The biggest downside risk to Vietnam’s growth is intensifying trade headwinds. Vietnam is not immune to a notable global trade slowdown – in other words, “pay-back” time has arrived. Since the advent of the US-China trade tensions Vietnam has been one of the biggest beneficiaries in terms of both trade and FDI diversion, boosting its export share in the US market in particular. As a result, Vietnam has become increasingly vulnerable to a US economic slowdown.

The other risk comes from upward pressures to energy prices. Despite petroleum prices falling below June’s peaks, they remain at elevated levels. To reduce the risk of potentially volatile onshore fuel inventories, the government has been directing domestic refineries and energy SOEs to plan to raise energy imports for at least the first half of 2023. This would likely squeeze Vietnam’s current account advantage, on the back of higher import bills.

Vietnam is still benefiting from re-opening, with retail sales up 17% y-o-y in November. Although sequential growth is showing some signs of moderating, there is still room for a recovery.

International tourists reached just 16% of 2019’s levels year-to-date in November 2022.
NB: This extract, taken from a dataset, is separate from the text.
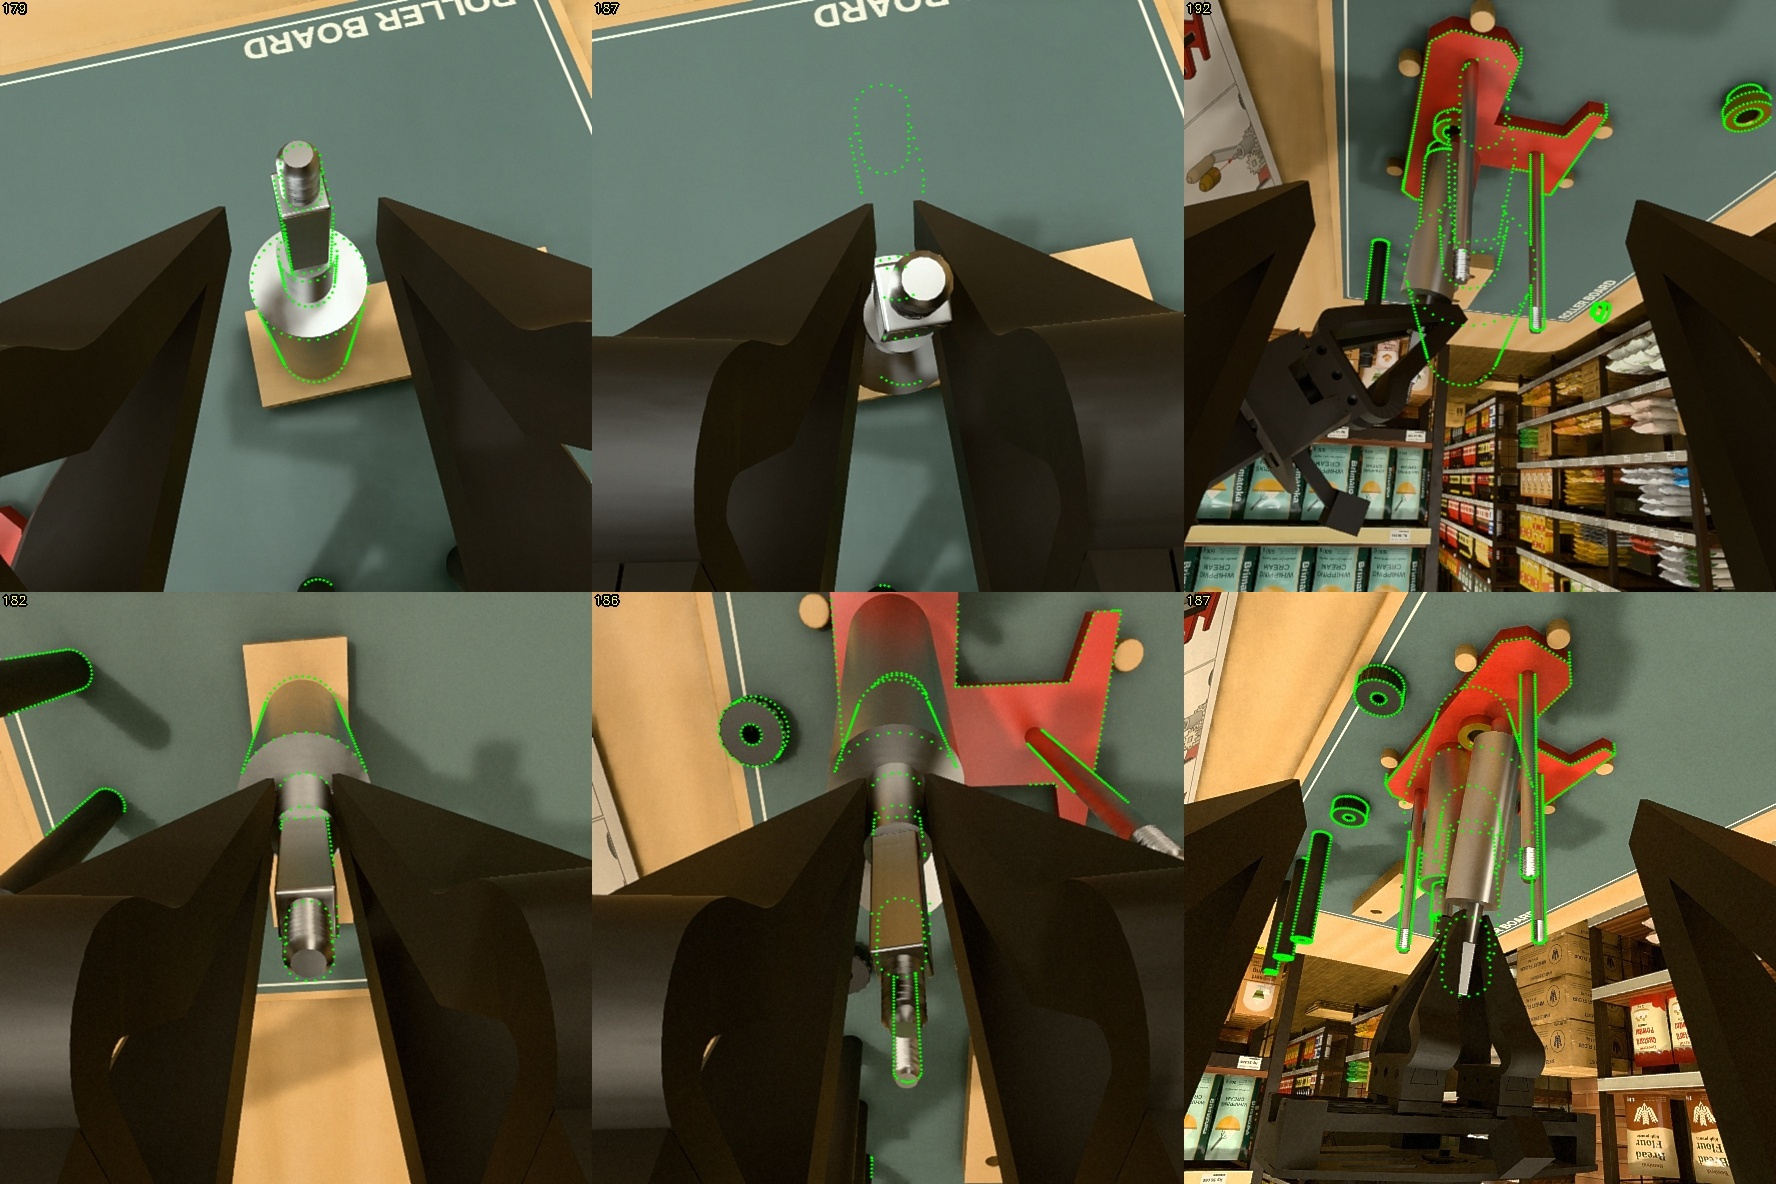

Expanding into new markets, such as India, will provide some support against a lack of mainland Chinese tourists.

However, external headwinds may weigh on the local labour market. Many workers have experienced cuts in working hours. The Vietnam General Confederation of Labor expects pressure on manufacturing employment to continue until mid-2023.

The US and the EU encompass more than 40% of total exports. Some major export categories are also dominated by the US, with almost half of Vietnam’s machinery exports sent to the US.

Another major export category highly exposed to US demand is wooden products (roughly 60%).

Slowing property market activity in the West brings further downside risk to Vietnam’s exports.

Not all is gloomy. Despite cyclical headwinds, firms continue to invest in Vietnam. Major electronics firms Samsung and LG both recently announced that they will be further investing in Vietnam, highlighting Vietnam’s long-term attractiveness.